Décapotable le long des larges routes de la Styrie, forêts profondes, air frais. Fin du
Quatuor d'Alexandrie (la fin est très longue, interminable, ressemble peu au début, tout se transforme: cela paraît la loi du genre des romans-fleuves), intégrale de la vie de
Billie Holyday qui émeut O. aux larmes et début de
Thelonius Monk qui ne nous convient pas.
Les routes sont très larges, montent et descendent sans faire aucun des lacets que fait habituellement une route de montagne, je m'interroge, comment font les camions ici l'hiver? — mais nous sommes seuls, c'est royal, nous sommes heureux — même si en retard et inquiets: que va dire l'auberge de jeunesse?
A une pause-pipi entre les arbres à flanc de coteau, j'ai une révélation: une bouteille en plastique est coincée là , à la prochaine pluie elle dévalera dans le torrent plus bas et partira vers la mer. C'est donc ainsi que tous les détritus terrestres deviennent marins.
C'est sans doute évident pour tout le monde mais je l'ai compris ce jour-là , en regardant une bouteille en plastique au-dessus d'un torrent styrien.
Station-essence, orage, début d'une série sur
Bob Dylan, arrivée à Vienne, je suis déroutée, où est le Danube, je n'ai jamais vu de ville qui évite autant son fleuve (mais je n'ai pas vu beaucoup de villes), Waze nous conduit Ã
l'auberge de jeunesse, nous garons la coccinelle sur le boulevard, presque devant.
Tout va bien, nous ne sommes pas si en retard, le réceptioniste nous explique qu'il est là toute la nuit.

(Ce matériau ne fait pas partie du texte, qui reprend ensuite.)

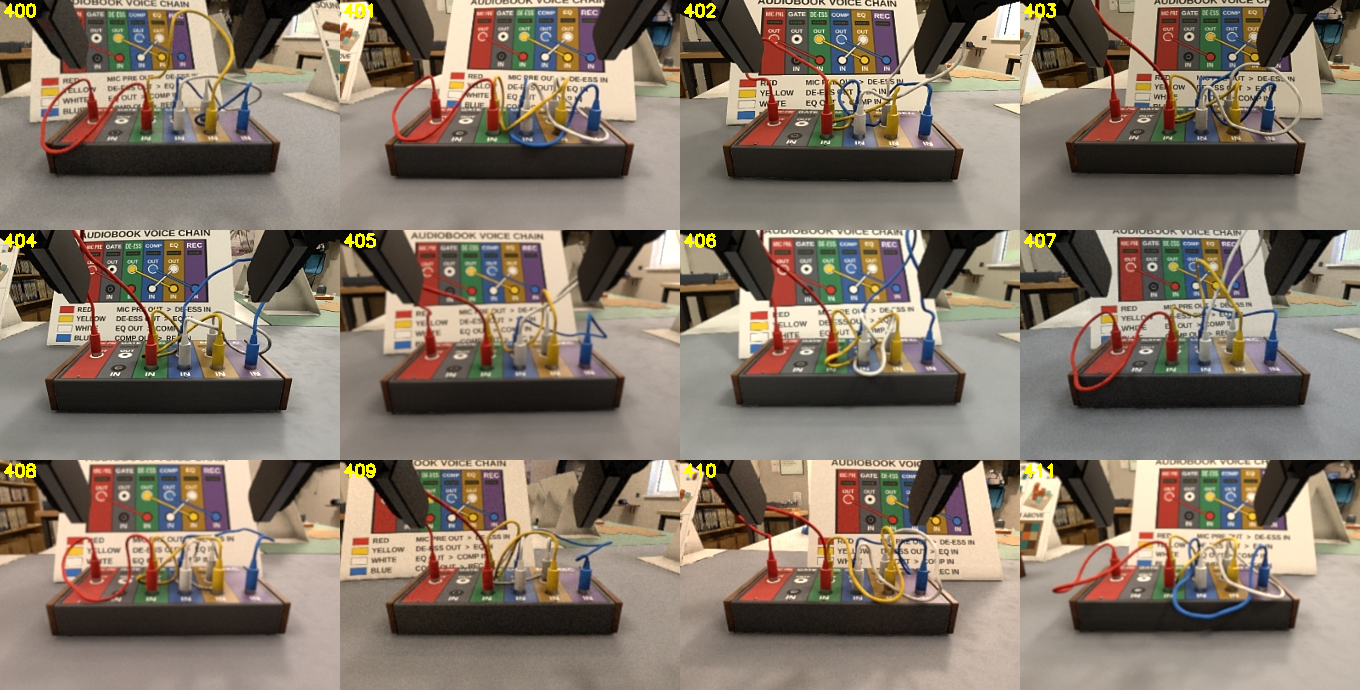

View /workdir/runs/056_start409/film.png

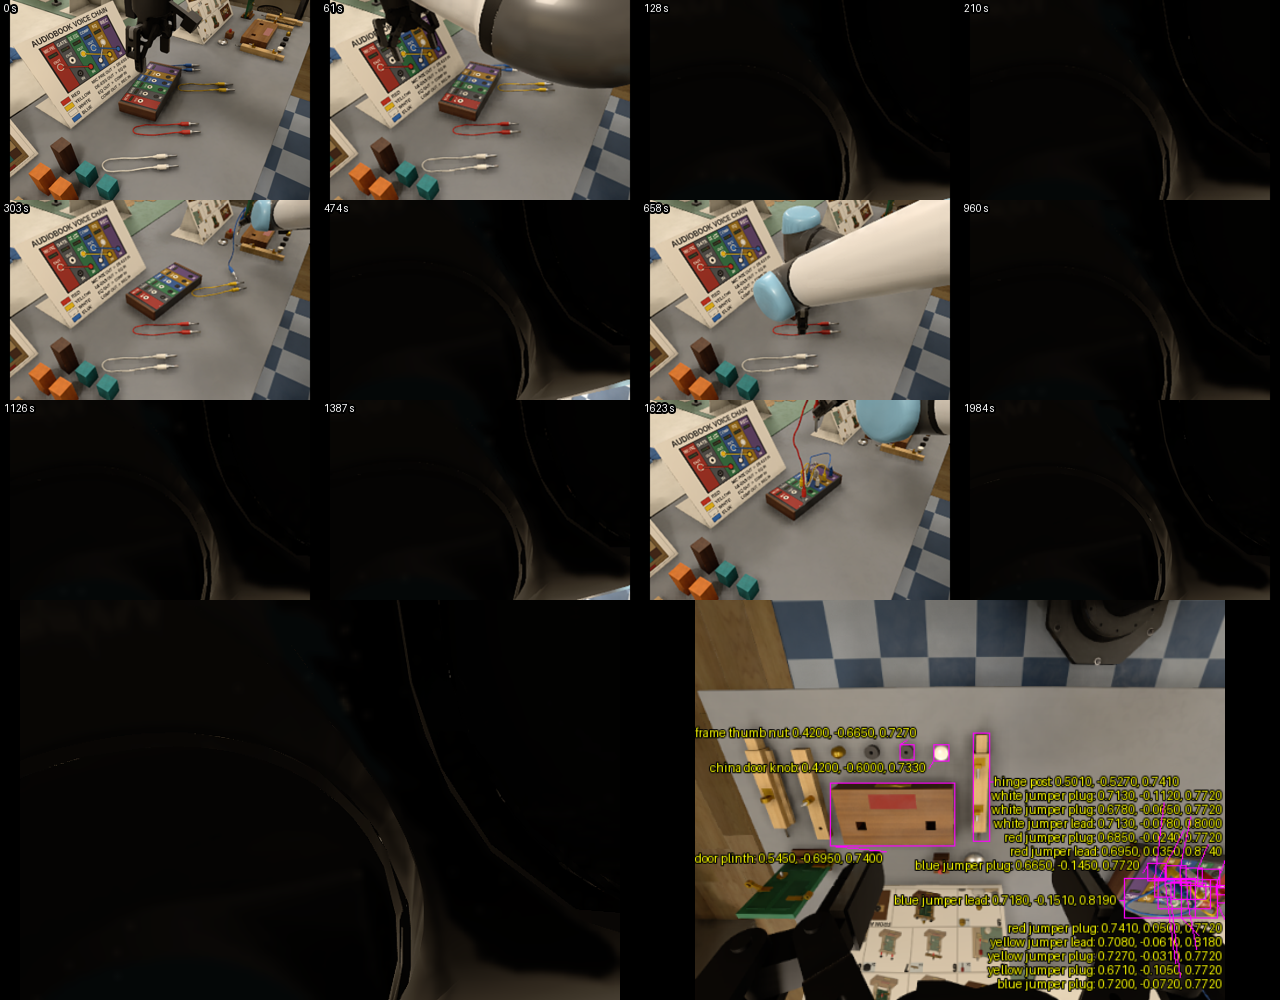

Nous montons nos affaires, chambre pour deux, lumière crue, lits superposés, nous redescendons, nous sommes fatigués, il fait nuit, où dîner?
Le réceptioniste toujours précieux nous indique un
restaurant/taverne/brasserie à l'autrichienne proche. Bière, menu. Je découvre avec ahurissement la liste des allergènes. Nous mangeons notre premier Schnitzel, pas mauvais mais un peu cartonné.
A la fin du repas, problème : la maison n'accepte pas la carte bleue. Mais qu'est-ce que c'est que ce pays?
Le serveur nous indique le distributeur le plus proche, nous partons dans la nuit le long des HLM. Des familles nous frôlent, femmes voilées, petits loubards, je sens O. intranquille à côté de moi, est-ce à cause de la situation ou parce que je suis là ?
Nous retirons de l'argent, revenons sans encombre.
Retour à la chambre. Extinction des feux.
A: gluten, B: ??, C: œuf, D: poisson, E: arachide, F: soja, G: lait, H: noix, L: ??, M: moutarde, N: sésame, O: sulfite, P: lupin, R: ??
Je ne savais même pas qu'on pouvait être allergique à tout ça.